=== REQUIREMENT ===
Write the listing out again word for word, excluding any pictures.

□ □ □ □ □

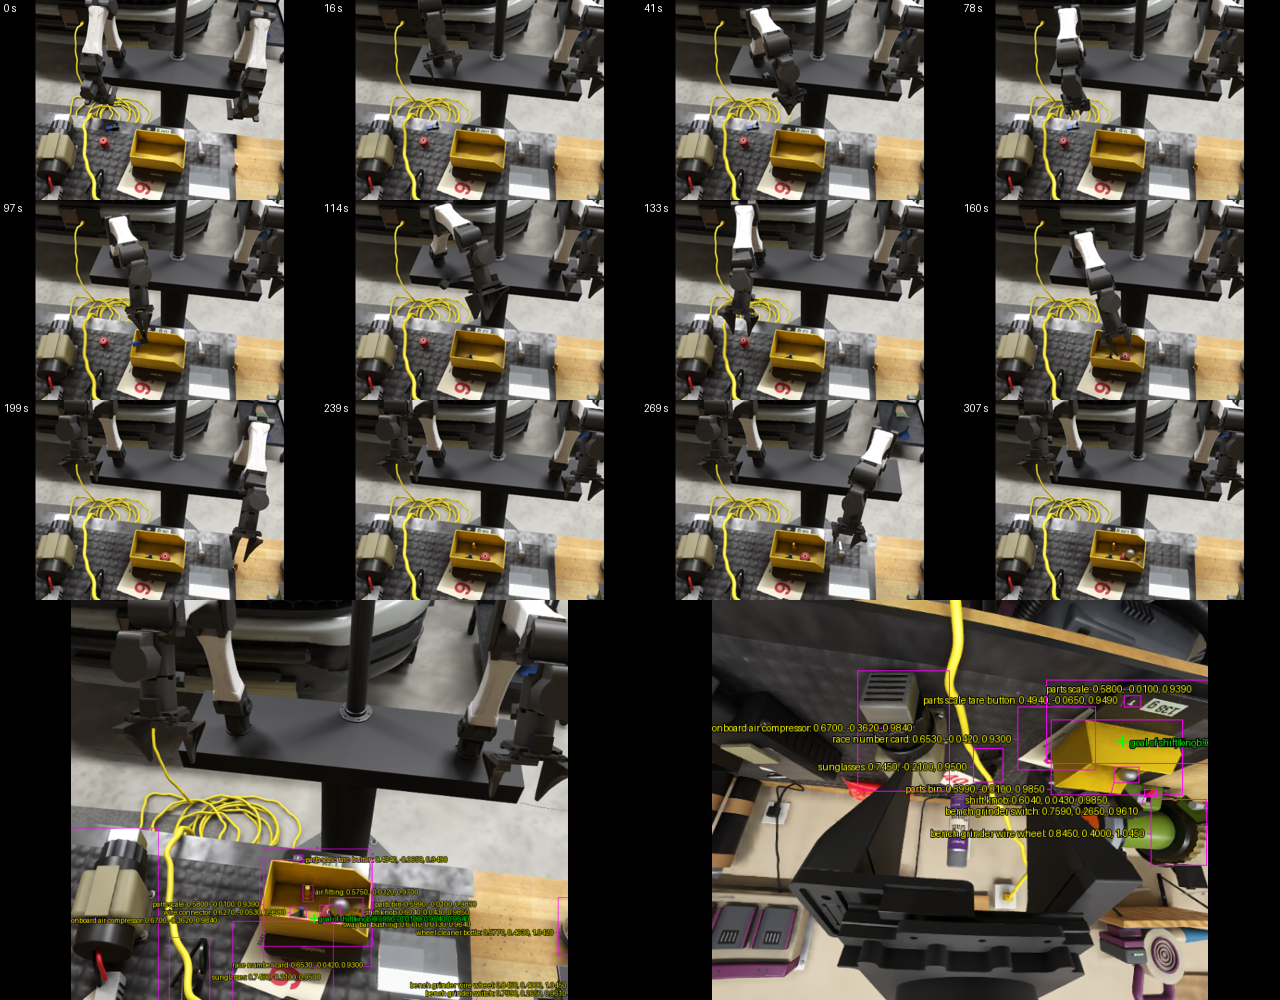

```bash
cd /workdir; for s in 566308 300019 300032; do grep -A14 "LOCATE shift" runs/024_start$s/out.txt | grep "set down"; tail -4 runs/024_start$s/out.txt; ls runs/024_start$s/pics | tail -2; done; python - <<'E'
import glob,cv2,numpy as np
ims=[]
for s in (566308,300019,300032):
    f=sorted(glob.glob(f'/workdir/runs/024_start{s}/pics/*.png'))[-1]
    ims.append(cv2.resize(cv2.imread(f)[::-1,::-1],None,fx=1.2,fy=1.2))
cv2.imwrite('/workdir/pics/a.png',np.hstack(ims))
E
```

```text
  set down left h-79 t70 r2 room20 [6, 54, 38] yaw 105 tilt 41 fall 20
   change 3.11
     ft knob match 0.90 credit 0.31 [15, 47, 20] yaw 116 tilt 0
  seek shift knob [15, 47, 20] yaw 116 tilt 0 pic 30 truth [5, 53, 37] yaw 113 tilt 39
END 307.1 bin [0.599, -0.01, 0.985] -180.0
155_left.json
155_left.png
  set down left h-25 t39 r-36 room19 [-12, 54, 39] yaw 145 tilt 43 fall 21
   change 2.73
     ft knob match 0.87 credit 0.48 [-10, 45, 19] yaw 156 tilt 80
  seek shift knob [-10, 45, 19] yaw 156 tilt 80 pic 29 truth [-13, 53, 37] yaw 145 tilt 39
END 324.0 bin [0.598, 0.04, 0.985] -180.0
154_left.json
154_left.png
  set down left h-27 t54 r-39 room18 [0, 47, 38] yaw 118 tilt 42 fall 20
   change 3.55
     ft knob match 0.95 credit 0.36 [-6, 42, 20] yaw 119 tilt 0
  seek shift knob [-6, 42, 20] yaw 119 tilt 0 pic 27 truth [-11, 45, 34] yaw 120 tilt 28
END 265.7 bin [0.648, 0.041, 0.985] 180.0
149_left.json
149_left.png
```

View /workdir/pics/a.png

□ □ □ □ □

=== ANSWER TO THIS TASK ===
```bash
cd /workdir; for s in 566308 300019 300032; do grep -A14 "LOCATE shift" runs/024_start$s/out.txt | grep "set down"; tail -4 runs/024_start$s/out.txt; ls runs/024_start$s/pics | tail -2; done; python - <<'E'
import glob,cv2,numpy as np
ims=[]
for s in (566308,300019,300032):
    f=sorted(glob.glob(f'/workdir/runs/024_start{s}/pics/*.png'))[-1]
    ims.append(cv2.resize(cv2.imread(f)[::-1,::-1],None,fx=1.2,fy=1.2))
cv2.imwrite('/workdir/pics/a.png',np.hstack(ims))
E
```

```text
  set down left h-79 t70 r2 room20 [6, 54, 38] yaw 105 tilt 41 fall 20
   change 3.11
     ft knob match 0.90 credit 0.31 [15, 47, 20] yaw 116 tilt 0
  seek shift knob [15, 47, 20] yaw 116 tilt 0 pic 30 truth [5, 53, 37] yaw 113 tilt 39
END 307.1 bin [0.599, -0.01, 0.985] -180.0
155_left.json
155_left.png
  set down left h-25 t39 r-36 room19 [-12, 54, 39] yaw 145 tilt 43 fall 21
   change 2.73
     ft knob match 0.87 credit 0.48 [-10, 45, 19] yaw 156 tilt 80
  seek shift knob [-10, 45, 19] yaw 156 tilt 80 pic 29 truth [-13, 53, 37] yaw 145 tilt 39
END 324.0 bin [0.598, 0.04, 0.985] -180.0
154_left.json
154_left.png
  set down left h-27 t54 r-39 room18 [0, 47, 38] yaw 118 tilt 42 fall 20
   change 3.55
     ft knob match 0.95 credit 0.36 [-6, 42, 20] yaw 119 tilt 0
  seek shift knob [-6, 42, 20] yaw 119 tilt 0 pic 27 truth [-11, 45, 34] yaw 120 tilt 28
END 265.7 bin [0.648, 0.041, 0.985] 180.0
149_left.json
149_left.png
```

View /workdir/pics/a.png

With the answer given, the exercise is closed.